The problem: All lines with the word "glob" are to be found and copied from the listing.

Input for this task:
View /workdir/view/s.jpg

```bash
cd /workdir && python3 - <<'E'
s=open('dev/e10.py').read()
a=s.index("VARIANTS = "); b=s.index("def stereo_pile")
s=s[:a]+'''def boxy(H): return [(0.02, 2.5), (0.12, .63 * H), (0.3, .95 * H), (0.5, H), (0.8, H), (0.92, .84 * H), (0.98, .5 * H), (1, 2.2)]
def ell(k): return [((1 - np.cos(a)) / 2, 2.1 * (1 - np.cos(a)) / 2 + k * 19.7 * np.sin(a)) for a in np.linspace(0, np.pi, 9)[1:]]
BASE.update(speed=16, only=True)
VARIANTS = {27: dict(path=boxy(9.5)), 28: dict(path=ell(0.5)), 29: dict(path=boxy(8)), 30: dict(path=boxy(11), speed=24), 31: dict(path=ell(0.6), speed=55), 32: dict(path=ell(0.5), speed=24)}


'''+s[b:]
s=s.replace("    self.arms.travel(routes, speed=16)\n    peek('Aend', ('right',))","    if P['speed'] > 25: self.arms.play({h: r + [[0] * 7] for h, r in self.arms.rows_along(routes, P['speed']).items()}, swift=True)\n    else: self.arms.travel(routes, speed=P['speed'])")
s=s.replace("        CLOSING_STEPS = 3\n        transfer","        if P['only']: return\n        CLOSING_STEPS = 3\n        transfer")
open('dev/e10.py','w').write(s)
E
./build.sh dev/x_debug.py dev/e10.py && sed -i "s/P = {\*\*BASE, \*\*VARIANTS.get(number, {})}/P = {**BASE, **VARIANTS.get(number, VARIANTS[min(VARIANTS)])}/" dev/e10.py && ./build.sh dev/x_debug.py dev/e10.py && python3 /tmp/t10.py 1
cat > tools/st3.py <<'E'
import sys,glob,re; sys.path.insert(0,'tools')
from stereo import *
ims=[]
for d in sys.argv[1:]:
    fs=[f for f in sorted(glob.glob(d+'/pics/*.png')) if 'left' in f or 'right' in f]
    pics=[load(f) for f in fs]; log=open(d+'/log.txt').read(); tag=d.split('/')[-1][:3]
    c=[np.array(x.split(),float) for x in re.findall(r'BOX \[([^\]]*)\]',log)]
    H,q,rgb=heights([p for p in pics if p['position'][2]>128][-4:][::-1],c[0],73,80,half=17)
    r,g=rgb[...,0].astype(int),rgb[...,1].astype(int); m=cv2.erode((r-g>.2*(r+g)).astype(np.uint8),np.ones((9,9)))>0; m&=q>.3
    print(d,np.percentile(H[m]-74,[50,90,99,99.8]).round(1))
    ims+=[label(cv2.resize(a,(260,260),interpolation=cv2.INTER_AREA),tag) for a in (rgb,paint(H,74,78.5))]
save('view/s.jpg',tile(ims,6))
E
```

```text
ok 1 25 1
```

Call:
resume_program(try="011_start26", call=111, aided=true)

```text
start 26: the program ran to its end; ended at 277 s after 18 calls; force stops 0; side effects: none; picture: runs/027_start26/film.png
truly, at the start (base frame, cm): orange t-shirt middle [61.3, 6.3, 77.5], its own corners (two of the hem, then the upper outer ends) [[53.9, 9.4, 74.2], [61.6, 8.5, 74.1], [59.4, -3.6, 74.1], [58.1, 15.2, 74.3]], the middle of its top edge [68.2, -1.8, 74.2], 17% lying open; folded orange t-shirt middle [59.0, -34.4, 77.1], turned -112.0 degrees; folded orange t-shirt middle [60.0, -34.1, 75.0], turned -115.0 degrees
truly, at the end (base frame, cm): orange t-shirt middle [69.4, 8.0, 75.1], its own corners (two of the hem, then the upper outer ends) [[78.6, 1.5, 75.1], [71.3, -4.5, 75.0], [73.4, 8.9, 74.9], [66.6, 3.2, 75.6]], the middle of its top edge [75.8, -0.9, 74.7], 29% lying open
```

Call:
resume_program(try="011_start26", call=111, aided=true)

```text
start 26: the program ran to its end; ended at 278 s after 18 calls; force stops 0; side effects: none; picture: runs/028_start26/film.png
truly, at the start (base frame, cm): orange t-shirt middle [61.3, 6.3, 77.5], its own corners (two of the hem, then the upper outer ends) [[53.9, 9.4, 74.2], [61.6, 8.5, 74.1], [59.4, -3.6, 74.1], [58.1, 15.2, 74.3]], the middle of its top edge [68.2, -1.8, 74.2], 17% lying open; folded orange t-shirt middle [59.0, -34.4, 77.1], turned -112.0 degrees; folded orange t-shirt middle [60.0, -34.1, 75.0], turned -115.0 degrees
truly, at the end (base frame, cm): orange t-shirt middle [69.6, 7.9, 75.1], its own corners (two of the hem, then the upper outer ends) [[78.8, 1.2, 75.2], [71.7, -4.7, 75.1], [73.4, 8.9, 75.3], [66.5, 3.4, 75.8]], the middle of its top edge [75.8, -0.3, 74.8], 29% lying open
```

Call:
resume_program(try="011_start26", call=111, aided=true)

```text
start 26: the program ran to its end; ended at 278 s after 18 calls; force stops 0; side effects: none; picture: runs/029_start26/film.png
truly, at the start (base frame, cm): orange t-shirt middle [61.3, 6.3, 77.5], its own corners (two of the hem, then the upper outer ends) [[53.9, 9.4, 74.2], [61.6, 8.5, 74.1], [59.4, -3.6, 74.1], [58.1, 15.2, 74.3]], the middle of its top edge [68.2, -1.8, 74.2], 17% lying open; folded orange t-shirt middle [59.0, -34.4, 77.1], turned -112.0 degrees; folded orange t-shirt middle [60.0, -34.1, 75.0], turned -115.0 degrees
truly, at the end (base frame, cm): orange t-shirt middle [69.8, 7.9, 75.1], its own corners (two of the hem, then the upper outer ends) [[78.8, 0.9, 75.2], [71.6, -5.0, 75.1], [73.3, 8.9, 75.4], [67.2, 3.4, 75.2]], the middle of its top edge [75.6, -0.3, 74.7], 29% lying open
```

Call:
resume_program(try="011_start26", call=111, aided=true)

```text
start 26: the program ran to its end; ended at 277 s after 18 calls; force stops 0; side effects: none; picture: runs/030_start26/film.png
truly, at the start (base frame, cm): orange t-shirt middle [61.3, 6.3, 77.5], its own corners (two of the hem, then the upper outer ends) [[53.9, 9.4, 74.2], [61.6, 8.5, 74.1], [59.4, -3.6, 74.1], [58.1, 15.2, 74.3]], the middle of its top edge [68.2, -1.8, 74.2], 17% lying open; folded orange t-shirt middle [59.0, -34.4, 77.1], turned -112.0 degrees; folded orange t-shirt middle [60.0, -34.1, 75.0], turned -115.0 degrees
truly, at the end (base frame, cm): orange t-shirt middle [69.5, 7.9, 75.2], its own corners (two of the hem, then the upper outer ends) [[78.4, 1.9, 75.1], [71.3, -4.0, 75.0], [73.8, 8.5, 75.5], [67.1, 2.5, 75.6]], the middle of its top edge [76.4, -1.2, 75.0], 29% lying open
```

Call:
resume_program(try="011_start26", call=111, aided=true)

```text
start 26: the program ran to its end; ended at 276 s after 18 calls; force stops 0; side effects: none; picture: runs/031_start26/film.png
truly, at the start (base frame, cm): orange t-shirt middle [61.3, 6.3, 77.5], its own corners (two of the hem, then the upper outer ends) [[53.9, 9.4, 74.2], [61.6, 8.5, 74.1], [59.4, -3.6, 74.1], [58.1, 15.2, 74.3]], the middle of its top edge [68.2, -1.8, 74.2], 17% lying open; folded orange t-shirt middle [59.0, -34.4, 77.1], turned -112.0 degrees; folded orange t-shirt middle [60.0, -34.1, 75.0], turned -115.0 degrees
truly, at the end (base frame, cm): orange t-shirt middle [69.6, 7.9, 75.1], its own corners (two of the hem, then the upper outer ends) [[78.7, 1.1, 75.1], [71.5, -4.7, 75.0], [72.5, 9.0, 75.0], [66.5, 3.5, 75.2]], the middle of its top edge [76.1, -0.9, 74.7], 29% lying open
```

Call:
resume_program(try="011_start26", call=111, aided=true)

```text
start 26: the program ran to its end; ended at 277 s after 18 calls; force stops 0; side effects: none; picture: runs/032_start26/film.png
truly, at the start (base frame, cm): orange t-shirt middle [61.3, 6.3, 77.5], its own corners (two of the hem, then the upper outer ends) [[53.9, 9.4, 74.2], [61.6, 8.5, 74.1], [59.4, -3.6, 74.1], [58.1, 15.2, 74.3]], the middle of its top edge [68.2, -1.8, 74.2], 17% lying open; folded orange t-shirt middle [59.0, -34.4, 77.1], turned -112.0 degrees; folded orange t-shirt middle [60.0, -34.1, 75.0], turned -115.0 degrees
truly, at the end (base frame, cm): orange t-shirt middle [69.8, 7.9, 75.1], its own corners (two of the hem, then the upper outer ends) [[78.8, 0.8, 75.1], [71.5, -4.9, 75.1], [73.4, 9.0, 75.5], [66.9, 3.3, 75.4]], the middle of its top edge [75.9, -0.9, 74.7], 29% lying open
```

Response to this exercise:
import sys,glob,re; sys.path.insert(0,'tools')
    fs=[f for f in sorted(glob.glob(d+'/pics/*.png')) if 'left' in f or 'right' in f]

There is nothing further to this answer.